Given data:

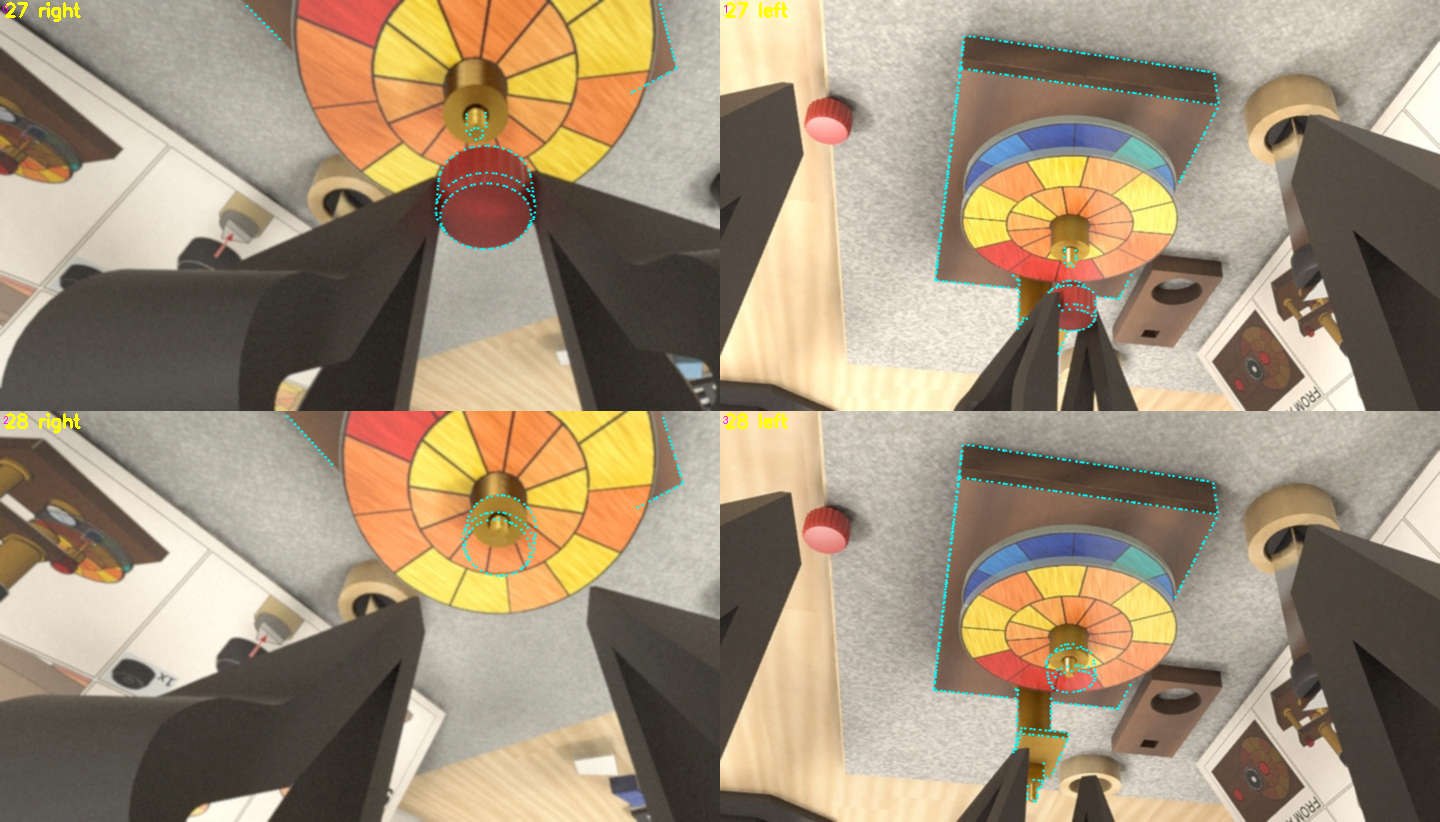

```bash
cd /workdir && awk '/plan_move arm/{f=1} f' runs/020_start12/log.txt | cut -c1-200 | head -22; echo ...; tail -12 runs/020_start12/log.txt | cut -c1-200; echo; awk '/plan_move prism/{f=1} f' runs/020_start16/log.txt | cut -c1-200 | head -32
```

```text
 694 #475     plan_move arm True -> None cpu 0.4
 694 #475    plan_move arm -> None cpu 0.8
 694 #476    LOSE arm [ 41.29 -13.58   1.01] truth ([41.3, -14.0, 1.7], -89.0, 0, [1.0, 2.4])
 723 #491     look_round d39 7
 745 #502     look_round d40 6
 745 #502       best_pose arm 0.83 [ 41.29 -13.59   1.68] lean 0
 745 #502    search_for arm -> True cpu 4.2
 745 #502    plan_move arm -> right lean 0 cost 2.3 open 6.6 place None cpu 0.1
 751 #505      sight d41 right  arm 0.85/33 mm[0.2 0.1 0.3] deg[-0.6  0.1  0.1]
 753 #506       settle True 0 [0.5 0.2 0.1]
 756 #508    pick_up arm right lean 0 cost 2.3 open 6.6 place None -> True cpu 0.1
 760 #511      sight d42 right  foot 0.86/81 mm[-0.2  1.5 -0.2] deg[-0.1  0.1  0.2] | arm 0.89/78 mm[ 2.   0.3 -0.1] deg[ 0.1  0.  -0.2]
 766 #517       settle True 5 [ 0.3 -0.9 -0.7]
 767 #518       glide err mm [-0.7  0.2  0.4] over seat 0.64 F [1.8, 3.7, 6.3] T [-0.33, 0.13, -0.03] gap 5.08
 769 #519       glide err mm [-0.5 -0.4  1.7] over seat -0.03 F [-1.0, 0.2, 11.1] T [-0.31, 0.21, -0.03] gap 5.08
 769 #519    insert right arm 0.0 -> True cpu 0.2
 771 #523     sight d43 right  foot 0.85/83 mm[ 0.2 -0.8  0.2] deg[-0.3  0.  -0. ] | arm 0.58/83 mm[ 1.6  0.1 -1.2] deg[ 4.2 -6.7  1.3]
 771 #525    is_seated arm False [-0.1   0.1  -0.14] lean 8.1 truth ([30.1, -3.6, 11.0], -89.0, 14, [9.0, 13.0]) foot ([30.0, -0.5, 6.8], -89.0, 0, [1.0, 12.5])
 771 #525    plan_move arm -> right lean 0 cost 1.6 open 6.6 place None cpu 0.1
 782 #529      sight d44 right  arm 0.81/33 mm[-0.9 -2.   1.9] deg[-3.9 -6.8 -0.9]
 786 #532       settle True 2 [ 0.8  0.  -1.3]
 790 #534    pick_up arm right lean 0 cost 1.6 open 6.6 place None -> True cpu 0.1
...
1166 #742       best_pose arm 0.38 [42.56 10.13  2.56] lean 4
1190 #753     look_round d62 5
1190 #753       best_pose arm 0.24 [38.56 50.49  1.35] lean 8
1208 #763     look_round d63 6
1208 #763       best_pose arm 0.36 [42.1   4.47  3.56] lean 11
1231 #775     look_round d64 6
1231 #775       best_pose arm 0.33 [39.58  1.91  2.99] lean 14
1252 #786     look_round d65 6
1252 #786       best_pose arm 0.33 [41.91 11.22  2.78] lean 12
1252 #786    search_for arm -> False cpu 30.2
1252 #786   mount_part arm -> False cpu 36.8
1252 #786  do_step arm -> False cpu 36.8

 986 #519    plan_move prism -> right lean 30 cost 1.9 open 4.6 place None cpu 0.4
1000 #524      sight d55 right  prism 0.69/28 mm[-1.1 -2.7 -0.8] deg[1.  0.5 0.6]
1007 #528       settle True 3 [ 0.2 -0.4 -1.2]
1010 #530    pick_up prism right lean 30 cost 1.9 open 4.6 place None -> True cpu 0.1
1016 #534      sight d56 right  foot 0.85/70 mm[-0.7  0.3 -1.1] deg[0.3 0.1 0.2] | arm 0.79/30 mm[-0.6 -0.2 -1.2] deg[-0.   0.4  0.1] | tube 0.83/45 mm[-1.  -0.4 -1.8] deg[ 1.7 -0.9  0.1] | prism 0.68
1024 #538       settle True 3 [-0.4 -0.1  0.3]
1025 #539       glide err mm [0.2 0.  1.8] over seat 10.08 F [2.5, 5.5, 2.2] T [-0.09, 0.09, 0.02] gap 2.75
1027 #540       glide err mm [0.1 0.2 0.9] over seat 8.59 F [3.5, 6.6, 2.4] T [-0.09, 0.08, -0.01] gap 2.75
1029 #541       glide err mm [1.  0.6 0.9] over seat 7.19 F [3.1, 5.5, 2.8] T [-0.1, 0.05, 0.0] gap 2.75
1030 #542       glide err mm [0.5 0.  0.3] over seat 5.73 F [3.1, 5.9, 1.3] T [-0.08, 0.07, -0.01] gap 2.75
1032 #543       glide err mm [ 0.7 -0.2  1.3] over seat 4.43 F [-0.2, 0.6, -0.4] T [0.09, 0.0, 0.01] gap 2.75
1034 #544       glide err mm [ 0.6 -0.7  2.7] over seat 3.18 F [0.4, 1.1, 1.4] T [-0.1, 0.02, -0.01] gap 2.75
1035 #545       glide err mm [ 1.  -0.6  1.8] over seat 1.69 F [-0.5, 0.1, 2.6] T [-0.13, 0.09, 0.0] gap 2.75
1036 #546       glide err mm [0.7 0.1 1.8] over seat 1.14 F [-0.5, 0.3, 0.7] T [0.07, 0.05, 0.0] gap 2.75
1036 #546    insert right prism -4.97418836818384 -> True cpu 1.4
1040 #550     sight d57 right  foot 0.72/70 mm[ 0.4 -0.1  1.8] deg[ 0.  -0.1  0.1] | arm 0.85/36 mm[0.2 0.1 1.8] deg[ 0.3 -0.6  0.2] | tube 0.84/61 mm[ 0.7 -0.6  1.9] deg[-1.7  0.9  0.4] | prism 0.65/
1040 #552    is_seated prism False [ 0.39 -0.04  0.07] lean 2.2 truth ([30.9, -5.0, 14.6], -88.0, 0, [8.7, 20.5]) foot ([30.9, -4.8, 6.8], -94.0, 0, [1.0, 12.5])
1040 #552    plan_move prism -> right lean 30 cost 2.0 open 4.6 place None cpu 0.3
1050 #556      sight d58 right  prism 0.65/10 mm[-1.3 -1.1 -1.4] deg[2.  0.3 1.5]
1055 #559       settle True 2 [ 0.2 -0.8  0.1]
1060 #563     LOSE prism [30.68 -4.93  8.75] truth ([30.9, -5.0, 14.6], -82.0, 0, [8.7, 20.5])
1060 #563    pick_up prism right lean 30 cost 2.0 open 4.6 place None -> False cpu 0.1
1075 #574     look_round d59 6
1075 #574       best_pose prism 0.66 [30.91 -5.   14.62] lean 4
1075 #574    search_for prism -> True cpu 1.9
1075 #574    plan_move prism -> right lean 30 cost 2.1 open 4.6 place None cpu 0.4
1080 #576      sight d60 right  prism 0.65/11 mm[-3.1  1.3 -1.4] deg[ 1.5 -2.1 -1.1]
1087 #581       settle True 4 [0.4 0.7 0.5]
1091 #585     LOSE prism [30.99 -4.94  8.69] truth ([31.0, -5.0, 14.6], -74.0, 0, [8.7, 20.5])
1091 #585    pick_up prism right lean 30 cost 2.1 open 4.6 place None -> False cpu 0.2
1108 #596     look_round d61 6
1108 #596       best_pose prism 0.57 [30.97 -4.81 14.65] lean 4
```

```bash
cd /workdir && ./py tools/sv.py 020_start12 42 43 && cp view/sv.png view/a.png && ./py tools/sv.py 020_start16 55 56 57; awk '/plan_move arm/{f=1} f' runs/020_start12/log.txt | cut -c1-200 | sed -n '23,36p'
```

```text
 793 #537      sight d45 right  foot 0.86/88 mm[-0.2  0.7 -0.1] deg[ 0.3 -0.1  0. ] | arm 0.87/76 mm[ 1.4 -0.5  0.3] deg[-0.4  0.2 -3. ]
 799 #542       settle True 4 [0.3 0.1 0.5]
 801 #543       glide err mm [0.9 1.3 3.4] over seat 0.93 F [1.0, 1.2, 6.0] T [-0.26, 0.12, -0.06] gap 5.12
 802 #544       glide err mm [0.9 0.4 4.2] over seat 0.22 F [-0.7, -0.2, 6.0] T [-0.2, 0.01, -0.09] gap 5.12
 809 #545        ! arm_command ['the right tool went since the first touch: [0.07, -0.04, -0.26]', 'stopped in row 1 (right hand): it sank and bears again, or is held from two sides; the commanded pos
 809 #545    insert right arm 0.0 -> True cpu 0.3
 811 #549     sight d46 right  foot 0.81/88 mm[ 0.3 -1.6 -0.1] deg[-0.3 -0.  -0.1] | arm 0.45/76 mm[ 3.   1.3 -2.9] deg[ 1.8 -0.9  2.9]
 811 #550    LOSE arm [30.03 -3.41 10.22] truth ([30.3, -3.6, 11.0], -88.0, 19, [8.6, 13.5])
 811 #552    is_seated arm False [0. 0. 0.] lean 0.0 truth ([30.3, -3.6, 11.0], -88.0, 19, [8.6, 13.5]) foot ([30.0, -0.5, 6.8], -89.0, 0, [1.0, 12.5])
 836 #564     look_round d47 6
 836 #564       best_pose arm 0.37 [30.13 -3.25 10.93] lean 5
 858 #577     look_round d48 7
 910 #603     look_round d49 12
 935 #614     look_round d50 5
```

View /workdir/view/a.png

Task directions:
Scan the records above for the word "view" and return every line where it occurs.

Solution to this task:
cd /workdir && ./py tools/sv.py 020_start12 42 43 && cp view/sv.png view/a.png && ./py tools/sv.py 020_start16 55 56 57; awk '/plan_move arm/{f=1} f' runs/020_start12/log.txt | cut -c1-200 | sed -n '23,36p'
View /workdir/view/a.png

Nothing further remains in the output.